The HTV operation out of Bristol and Cardiff is another operation that acts as a mini network, this one operating 2 different schedules. Like both the Westcountry and Border operations, it doesn’t seem to drive a lot of potential revenue opportunities and has the added complication that it is saddled with certain requirements from S4C and, by implication at least, the Welsh Assembly. The facilities at both Bristol and Cardiff are fairly substantial, which is quite appealing. However, this is countered by the requirements that are laid down upon it for S4C and for ITV1 Wales.

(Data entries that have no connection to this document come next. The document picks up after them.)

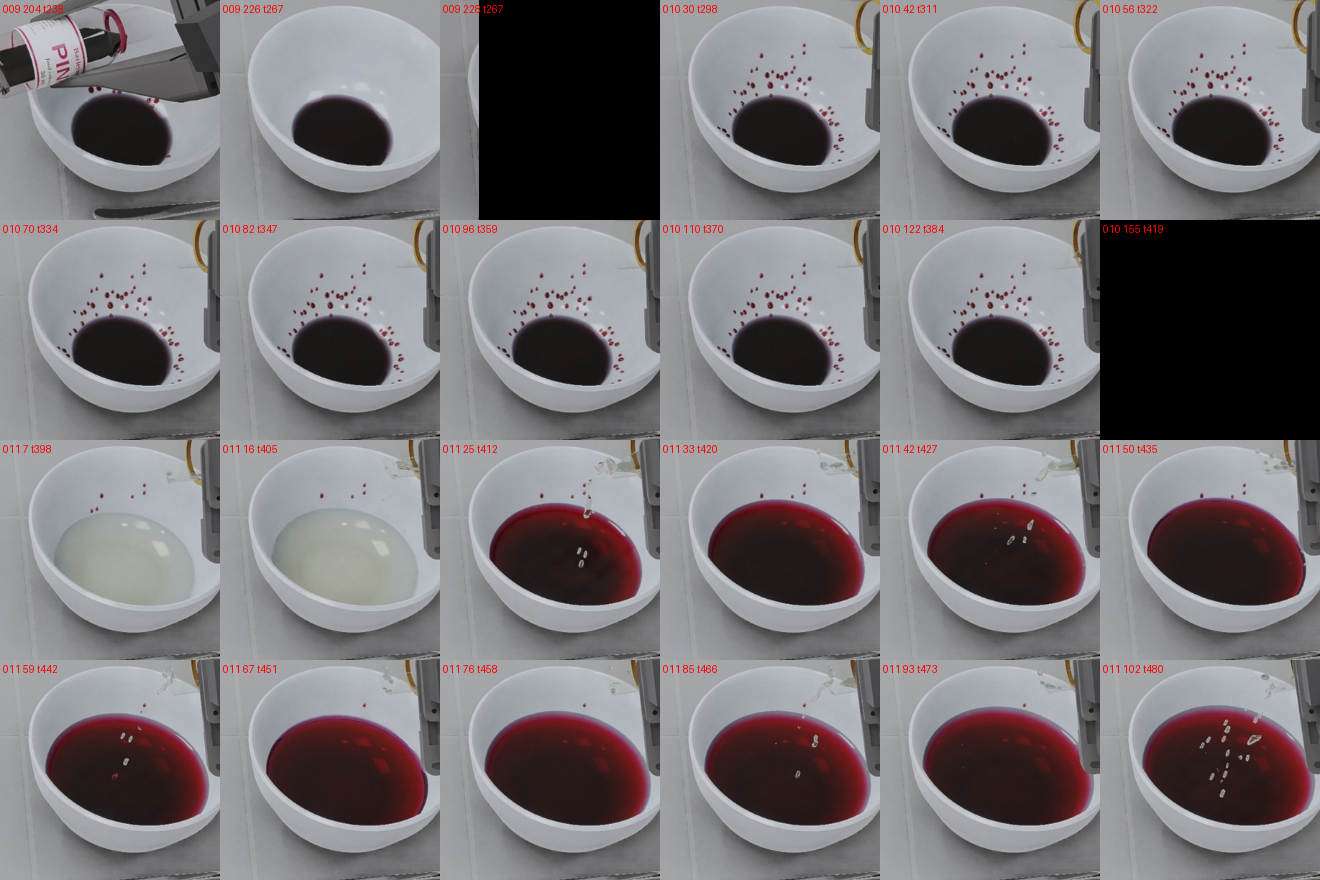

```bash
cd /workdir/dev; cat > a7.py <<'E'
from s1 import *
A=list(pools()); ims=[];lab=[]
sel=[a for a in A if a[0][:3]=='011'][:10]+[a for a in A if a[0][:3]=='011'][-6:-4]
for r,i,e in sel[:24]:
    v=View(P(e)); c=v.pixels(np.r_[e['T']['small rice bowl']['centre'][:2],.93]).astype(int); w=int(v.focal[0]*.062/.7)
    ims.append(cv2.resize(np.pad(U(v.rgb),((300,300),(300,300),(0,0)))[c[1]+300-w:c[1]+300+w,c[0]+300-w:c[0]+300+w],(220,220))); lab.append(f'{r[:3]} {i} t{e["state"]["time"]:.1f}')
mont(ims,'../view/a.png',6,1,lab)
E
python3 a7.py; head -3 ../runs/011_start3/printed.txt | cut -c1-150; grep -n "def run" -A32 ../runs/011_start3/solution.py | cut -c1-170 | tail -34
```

So what are the futures for these franchises? Well, it is difficult to imagine them remaining comfortably in a single Carlton and Granada merged entity, because none of the licences are massive revenue generators because none of them produce network programming more than once in a while, and with Carlton doing most, if not all of its network production out of London and Nottingham, and Granada doing most of theirs out of London, Manchester and Leeds, with some coming out of Meridian and Anglia, then the Border, Westcountry and HTV licences could well be seen as surplus to requirements and sold, but who too?

Any of them could be sold to concerns that are not currently in ITV1, but that would mean introducing new owners into the ITV1 board and that might not be something that Carlton and Granada really want to do. What I do see happening is Border perhaps being sold to SMG, whilst Westcountry and HTV are combined into one company and spun off from the giant, perhaps with the Carlton/Granada entity maintaining a shareholding.

Summary

Whilst the 3 I have mentioned are most definitely the most closely watched and the most under fire of the media companies right now, attention isn’t entirely focused on them alone.

Channel 4 have been toted for possible privatisation and are unquestionably being watched, both to see if they could survive as a completely commercial entity, on one hand, and on another, are being watched to see how well they stick to their remit that they were given when they began back in 1982.

Channel 5 is starting to move up the ratings and is being seen as a threat to Channel 4 and also to BBC2 in ratings terms. They are being watched to see just how well they do and just how often they threaten the dominance of BBC1 and ITV1 in the ratings.

Flextech are another company who are moving up on the sidelines, this time in the digital TV market. Whilst they don’t have the numbers of channels that others have, what they have are some incredibly strong channel brands, and with the recent arrival of FTN on both Freeview and Sky Digital, and a desire to commission new material exclusively for FTN, they are looking to steal a march on Sky and establish FTN as the next major channel in digital and place it alongside the likes of BBC3, ITV2, E4, and Sky 1.

UKTV has taken a lot of criticism recently from the commercial world about its BBC links and the number of channels it is launching. It must be remembered that no licence fee money goes into UKTV, all the funding coming from the commercial earnings of BBC Worldwide and Flextech. They are being criticised for wanting to launch more new channels. However, if the channels they have now were not successful, they wouldn’t be able to afford to launch more new ones.

Simply Television have managed to pull their fat out of the fire after the failure of Simply Money and have since gone on to launch an ever growing network of channels, one of the latest being Simply Asian. They seem to have funded the non-shopping channels via the home shopping channels they run. They are unquestionably being watched to see if they will continue expanding their channel portfolio and if they do, how long will it be before they start running more mainstream channels again.

This is an interesting time in broadcasting terms, and one worth watching by everybody, even those who’s interest in TV is purely as a viewer. The major players seem to be establishing themselves and we will undoubtedly see a lot more happen, before everything is said and done. Exactly what will happen and when, only time, and business practices, will tell.